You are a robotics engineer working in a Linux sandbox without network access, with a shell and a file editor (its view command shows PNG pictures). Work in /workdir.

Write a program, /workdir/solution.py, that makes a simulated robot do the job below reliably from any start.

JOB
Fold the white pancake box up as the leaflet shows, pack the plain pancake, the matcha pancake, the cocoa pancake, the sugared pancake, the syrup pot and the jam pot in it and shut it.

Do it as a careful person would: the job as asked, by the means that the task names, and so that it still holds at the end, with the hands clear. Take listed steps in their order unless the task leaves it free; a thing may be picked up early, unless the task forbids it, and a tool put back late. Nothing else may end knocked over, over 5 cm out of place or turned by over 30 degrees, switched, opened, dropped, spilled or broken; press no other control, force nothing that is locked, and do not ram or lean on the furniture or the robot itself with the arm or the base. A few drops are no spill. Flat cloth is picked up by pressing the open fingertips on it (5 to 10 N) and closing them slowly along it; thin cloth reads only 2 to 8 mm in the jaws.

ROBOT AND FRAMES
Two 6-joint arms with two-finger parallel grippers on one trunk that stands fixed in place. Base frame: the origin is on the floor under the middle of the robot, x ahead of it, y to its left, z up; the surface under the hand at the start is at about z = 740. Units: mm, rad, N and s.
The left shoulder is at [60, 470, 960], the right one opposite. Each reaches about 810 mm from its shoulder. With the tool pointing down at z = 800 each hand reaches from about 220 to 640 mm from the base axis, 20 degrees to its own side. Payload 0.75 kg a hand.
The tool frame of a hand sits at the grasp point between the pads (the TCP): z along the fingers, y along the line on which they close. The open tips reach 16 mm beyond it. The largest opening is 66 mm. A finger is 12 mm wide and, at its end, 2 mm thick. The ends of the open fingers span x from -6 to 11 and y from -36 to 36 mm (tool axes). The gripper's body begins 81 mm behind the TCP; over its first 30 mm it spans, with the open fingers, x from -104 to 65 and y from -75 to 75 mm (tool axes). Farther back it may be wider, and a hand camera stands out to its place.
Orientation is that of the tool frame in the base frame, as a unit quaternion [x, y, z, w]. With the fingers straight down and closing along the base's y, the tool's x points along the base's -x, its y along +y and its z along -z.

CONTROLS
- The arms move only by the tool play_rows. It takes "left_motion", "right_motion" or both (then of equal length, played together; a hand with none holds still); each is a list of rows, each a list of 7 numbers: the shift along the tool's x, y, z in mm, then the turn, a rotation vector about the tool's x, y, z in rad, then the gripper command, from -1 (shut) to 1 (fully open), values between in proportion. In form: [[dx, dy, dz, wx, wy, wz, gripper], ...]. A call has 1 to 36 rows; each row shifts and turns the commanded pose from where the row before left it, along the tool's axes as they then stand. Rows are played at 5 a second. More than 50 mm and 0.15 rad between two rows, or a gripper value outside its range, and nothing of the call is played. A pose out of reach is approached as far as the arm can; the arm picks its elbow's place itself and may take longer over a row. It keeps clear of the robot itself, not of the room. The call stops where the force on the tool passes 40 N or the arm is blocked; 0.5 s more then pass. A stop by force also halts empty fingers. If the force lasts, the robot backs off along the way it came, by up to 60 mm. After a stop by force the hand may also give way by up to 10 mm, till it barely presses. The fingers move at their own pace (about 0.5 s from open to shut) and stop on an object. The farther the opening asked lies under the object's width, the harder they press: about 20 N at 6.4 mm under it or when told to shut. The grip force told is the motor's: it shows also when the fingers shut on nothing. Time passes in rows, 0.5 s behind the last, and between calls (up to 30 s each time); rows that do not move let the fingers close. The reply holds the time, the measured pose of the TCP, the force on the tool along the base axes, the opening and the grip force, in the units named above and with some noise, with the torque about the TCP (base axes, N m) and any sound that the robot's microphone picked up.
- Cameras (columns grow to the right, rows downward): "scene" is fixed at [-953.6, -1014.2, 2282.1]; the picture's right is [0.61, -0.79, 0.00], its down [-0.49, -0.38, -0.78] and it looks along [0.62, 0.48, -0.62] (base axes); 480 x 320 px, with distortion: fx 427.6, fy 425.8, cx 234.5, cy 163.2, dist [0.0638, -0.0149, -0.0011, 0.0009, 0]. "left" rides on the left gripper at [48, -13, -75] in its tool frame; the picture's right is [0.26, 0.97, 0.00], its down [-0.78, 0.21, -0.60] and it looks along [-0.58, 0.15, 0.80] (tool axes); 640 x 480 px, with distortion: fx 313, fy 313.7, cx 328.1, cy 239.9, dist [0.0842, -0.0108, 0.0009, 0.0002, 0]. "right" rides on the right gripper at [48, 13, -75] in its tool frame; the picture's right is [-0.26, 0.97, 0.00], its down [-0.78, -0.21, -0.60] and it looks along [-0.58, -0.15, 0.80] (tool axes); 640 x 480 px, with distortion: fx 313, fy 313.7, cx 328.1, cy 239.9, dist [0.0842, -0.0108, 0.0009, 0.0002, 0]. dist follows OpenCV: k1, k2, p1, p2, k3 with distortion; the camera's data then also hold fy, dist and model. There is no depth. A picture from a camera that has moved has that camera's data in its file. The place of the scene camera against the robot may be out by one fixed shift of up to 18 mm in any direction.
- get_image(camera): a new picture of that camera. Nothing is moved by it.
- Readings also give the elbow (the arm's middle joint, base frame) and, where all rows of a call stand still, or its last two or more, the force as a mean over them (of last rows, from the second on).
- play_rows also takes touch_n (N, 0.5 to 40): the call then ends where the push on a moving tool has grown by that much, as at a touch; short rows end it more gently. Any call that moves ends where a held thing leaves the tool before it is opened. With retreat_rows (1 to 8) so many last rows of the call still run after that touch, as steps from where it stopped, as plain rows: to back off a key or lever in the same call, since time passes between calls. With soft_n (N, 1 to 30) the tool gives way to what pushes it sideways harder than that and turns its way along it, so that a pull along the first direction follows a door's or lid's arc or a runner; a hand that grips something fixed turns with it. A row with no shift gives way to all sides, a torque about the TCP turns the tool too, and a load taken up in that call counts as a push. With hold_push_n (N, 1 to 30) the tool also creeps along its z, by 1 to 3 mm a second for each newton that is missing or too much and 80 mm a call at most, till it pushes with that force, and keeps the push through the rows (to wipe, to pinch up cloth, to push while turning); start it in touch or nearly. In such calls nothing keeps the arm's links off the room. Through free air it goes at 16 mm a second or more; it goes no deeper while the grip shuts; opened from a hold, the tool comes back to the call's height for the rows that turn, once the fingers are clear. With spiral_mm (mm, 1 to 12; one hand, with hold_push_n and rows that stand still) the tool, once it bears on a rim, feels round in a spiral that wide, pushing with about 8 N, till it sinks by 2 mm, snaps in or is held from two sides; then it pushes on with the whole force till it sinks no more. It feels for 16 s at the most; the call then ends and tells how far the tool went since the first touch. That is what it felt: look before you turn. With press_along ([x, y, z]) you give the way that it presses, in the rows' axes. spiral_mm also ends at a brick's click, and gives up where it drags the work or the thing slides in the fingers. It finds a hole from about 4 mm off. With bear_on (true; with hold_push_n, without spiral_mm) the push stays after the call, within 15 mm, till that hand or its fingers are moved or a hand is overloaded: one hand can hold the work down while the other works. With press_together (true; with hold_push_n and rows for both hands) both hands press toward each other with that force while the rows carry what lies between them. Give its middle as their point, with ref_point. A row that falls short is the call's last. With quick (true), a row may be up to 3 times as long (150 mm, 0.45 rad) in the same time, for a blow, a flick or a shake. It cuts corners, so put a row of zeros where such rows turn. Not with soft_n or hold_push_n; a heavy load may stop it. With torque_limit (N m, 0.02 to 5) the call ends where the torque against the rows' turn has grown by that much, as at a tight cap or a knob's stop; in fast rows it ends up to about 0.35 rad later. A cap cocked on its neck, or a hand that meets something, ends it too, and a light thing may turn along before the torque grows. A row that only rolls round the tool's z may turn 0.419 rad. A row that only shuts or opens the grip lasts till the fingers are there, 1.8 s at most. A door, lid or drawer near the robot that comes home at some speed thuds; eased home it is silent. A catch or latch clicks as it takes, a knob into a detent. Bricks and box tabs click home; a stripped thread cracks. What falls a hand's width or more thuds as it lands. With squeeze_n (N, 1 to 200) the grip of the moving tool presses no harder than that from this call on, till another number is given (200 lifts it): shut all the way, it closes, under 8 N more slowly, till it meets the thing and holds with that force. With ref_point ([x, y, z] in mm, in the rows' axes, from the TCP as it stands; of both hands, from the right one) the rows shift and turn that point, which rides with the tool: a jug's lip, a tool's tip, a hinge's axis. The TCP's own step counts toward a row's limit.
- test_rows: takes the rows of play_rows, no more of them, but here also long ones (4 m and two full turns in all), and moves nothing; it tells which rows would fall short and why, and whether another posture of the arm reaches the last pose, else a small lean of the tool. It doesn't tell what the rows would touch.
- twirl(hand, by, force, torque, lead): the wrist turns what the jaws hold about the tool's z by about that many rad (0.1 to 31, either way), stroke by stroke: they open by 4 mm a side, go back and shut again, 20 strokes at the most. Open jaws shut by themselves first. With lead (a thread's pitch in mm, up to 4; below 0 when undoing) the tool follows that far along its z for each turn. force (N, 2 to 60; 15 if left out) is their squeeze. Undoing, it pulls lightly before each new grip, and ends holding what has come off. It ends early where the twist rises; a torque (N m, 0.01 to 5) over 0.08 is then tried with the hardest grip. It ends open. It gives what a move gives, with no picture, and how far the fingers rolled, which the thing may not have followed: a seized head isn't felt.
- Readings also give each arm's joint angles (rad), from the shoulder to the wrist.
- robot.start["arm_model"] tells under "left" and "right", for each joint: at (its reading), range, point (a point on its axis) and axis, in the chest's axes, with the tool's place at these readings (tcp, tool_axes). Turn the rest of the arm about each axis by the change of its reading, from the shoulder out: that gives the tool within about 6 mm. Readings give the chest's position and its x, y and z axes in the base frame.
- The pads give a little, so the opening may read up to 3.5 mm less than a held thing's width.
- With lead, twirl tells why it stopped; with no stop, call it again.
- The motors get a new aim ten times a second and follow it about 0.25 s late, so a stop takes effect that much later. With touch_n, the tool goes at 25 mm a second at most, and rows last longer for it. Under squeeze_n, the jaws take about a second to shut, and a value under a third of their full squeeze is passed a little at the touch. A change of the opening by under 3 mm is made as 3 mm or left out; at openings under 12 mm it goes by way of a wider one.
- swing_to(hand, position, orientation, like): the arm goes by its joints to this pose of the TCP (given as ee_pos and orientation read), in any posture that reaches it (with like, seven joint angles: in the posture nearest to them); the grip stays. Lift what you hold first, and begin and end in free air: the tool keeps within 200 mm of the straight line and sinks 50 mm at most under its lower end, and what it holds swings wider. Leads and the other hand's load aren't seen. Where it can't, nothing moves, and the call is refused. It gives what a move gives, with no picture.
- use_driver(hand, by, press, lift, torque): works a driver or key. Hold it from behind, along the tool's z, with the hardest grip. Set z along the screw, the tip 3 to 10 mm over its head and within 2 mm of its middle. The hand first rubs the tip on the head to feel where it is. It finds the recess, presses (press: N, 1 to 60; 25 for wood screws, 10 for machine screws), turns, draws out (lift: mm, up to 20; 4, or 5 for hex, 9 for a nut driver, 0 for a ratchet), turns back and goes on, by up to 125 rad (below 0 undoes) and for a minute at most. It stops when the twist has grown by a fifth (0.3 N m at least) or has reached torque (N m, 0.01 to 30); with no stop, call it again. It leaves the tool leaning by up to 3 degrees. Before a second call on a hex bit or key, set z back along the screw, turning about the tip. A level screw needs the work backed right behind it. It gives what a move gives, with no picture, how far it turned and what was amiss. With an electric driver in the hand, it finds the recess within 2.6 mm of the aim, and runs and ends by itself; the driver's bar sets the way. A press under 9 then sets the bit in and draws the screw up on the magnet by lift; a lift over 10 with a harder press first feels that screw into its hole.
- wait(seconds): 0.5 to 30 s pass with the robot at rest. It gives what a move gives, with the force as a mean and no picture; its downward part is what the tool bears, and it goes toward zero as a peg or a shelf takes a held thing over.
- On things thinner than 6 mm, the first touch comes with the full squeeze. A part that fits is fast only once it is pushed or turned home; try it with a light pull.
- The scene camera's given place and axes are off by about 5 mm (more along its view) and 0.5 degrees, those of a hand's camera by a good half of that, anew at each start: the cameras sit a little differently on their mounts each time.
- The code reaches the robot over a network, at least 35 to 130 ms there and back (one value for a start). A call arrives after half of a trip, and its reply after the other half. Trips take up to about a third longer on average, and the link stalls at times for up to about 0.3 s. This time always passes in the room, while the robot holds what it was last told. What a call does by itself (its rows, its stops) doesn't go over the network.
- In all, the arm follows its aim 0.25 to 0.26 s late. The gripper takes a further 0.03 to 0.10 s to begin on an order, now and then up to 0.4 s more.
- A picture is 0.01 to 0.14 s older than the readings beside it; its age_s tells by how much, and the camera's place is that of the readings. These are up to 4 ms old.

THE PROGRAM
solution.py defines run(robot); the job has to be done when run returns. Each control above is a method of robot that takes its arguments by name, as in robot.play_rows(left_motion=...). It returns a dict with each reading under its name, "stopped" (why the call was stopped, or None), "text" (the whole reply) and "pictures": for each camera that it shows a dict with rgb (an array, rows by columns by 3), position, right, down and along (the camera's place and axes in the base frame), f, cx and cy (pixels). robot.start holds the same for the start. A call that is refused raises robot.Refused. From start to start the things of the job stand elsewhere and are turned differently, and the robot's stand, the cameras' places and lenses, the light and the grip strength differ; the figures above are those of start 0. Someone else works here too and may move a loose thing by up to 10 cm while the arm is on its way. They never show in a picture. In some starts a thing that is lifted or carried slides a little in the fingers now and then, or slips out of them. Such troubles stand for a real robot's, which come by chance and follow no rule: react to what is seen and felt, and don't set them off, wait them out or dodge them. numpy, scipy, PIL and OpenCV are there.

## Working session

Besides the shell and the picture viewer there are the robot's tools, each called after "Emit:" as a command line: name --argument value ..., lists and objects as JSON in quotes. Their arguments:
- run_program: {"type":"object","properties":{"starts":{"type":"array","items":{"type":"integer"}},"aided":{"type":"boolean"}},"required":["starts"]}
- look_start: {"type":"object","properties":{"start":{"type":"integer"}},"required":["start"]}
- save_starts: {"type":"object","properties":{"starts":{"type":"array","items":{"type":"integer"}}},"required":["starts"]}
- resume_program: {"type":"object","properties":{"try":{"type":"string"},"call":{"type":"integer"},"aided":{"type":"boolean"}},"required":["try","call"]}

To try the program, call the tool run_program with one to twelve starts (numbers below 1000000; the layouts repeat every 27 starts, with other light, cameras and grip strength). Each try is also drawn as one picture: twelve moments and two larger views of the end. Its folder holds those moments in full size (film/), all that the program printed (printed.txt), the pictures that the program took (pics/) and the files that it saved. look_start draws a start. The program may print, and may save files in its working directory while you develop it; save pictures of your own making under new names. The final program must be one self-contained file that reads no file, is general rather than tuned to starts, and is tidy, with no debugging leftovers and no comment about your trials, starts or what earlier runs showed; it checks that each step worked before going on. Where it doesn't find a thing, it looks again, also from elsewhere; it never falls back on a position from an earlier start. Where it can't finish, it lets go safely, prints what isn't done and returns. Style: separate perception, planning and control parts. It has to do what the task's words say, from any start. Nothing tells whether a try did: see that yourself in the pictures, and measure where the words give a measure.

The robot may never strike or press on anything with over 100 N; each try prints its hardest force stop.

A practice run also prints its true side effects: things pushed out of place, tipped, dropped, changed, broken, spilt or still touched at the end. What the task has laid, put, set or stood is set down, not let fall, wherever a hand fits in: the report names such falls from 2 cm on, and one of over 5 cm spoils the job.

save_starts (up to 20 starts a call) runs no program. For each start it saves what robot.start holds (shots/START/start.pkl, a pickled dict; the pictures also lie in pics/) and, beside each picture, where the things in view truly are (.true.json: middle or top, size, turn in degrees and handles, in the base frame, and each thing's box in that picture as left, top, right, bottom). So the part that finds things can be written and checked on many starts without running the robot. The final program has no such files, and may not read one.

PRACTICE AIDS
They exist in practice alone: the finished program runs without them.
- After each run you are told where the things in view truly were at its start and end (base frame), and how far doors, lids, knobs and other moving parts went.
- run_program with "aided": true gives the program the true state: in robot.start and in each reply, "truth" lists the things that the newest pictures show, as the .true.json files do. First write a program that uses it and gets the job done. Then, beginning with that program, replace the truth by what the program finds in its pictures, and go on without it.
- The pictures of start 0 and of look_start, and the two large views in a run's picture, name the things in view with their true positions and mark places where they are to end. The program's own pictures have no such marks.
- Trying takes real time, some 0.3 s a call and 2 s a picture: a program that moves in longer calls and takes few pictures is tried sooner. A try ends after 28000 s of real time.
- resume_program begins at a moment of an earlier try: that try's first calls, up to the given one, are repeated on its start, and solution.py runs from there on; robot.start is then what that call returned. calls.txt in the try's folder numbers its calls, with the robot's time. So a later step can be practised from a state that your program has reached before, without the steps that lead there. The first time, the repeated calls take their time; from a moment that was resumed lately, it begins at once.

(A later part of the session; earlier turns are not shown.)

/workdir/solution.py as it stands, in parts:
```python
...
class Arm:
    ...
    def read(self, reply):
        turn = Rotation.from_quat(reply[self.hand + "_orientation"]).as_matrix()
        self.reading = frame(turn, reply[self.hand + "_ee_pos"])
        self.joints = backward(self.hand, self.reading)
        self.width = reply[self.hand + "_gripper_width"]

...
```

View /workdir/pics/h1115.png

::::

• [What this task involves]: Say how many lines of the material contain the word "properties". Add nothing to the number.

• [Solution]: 4